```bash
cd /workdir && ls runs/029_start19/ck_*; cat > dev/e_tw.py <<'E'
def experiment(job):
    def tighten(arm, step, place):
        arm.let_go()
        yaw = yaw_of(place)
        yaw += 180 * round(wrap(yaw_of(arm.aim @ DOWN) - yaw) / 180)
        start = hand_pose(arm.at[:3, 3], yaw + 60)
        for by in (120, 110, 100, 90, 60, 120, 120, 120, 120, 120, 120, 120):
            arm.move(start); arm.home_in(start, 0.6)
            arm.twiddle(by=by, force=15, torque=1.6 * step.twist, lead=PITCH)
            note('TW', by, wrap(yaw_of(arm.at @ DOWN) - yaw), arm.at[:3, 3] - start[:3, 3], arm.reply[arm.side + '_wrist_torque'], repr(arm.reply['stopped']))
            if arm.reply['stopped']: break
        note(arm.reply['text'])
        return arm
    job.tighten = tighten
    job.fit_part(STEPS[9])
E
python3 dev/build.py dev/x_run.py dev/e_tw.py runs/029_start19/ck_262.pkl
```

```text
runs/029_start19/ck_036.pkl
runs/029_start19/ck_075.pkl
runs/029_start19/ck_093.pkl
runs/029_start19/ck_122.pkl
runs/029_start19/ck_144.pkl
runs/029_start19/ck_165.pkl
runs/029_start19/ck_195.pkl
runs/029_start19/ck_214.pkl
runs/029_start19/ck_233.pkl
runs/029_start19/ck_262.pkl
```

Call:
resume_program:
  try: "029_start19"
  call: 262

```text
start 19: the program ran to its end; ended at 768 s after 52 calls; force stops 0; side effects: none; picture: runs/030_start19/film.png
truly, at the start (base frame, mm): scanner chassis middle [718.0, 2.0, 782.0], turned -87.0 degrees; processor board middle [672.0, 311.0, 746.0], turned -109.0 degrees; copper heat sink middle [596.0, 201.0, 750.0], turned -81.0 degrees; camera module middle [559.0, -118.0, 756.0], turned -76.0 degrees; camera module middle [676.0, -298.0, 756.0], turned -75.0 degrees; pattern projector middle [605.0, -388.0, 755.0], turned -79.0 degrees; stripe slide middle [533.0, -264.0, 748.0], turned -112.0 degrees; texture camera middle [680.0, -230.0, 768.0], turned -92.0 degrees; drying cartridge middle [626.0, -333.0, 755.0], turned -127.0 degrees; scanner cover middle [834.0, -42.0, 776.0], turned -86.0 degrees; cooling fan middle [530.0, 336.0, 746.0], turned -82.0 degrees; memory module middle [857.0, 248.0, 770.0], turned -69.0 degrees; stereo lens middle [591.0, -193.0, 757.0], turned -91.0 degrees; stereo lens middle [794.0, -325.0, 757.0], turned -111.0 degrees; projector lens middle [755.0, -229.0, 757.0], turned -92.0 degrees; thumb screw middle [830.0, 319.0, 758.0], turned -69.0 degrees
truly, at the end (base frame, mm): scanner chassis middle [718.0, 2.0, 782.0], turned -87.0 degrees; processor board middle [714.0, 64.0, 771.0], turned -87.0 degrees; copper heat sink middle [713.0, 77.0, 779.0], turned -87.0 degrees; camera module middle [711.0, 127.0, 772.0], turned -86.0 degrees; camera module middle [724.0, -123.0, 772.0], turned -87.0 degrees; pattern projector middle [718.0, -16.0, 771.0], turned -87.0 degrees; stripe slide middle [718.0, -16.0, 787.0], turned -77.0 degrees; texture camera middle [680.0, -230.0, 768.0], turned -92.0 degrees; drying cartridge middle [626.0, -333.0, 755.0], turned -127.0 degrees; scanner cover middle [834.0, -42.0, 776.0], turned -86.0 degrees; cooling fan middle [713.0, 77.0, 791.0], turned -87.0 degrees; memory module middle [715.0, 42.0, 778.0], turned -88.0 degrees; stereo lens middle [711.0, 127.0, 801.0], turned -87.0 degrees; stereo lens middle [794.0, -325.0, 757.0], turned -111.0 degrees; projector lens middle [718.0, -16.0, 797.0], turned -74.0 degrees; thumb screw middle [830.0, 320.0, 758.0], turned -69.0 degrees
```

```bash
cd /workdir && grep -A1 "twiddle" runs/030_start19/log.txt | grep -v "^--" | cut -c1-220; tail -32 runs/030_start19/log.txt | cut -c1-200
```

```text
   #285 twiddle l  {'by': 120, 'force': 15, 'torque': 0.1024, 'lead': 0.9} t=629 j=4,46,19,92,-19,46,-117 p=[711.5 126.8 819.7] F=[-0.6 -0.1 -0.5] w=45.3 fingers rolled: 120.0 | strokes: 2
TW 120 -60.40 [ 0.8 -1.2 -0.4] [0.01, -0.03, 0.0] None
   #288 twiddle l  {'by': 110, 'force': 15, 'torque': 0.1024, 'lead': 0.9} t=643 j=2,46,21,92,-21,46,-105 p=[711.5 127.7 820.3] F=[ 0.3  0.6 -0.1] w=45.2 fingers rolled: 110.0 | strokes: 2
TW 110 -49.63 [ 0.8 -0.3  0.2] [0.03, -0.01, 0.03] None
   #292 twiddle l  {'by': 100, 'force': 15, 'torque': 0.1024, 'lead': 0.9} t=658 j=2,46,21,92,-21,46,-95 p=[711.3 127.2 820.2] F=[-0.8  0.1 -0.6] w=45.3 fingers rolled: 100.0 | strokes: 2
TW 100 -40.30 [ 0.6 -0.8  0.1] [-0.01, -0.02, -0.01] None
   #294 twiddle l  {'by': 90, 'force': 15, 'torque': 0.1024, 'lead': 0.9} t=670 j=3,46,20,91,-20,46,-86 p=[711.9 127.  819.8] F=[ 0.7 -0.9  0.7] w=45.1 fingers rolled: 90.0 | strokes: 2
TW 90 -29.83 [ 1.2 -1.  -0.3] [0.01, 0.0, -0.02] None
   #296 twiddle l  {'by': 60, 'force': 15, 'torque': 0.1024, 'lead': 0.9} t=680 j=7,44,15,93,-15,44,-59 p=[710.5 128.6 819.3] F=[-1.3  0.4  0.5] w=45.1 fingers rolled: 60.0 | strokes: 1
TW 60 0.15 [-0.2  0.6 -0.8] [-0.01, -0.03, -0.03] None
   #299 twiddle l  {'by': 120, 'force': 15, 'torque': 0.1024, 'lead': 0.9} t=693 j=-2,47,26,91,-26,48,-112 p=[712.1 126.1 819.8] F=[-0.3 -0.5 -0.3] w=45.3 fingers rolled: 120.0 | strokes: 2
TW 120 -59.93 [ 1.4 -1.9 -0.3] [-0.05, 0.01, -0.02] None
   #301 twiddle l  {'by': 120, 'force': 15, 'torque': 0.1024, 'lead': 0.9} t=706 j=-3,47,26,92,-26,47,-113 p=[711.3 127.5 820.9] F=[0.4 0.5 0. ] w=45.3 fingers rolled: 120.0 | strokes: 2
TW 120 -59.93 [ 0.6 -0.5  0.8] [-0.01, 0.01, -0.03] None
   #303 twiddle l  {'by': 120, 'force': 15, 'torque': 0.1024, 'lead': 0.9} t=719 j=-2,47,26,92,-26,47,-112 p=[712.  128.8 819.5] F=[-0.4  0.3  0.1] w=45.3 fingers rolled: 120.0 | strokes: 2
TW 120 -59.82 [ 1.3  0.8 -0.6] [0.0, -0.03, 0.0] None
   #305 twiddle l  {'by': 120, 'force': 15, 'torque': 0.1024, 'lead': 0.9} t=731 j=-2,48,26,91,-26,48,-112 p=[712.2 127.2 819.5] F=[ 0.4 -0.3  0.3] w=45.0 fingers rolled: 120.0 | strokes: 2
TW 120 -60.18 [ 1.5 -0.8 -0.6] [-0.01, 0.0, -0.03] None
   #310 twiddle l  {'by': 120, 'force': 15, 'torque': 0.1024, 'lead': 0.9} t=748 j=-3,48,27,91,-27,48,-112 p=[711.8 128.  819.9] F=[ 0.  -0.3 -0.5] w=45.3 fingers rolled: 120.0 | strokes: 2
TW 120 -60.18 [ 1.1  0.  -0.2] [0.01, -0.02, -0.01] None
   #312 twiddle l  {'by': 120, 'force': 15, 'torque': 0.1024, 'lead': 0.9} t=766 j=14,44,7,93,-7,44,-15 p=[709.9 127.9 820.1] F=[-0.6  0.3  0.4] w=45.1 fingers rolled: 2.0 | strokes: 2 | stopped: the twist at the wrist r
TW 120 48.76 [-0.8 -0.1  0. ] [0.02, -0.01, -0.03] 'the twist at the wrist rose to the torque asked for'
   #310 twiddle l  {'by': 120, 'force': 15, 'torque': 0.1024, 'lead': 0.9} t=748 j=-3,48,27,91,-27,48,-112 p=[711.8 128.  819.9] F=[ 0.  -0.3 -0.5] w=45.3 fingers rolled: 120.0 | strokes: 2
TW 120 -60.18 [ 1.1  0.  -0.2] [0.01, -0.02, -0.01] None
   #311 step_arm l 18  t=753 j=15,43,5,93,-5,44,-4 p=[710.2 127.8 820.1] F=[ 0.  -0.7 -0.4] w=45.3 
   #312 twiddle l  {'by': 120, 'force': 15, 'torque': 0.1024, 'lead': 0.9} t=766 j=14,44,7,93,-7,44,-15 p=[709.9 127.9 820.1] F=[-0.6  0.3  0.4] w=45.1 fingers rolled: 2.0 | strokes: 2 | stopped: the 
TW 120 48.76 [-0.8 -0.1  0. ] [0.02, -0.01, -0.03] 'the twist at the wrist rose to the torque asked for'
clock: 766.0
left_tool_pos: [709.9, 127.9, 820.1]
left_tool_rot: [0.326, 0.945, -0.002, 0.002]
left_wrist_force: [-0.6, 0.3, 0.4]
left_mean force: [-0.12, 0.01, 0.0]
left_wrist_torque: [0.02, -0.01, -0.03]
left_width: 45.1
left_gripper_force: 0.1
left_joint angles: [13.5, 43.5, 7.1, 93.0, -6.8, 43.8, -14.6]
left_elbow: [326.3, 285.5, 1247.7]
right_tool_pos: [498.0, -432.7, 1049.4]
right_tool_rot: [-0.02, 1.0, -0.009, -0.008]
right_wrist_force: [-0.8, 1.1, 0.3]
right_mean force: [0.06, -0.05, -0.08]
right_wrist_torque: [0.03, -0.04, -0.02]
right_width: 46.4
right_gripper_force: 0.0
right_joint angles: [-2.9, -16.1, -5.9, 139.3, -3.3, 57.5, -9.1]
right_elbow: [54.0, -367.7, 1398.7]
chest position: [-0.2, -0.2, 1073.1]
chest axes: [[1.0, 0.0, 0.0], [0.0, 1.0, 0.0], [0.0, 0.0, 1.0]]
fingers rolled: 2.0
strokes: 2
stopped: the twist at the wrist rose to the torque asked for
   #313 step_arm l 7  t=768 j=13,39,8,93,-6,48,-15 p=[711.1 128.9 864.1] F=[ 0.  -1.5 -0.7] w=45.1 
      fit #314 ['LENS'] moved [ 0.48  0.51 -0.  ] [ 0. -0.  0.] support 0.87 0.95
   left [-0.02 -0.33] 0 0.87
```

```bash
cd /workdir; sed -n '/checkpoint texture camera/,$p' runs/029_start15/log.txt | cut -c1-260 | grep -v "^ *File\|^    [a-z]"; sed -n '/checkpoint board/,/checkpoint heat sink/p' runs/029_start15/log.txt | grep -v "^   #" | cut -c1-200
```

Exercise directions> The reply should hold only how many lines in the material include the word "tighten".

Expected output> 2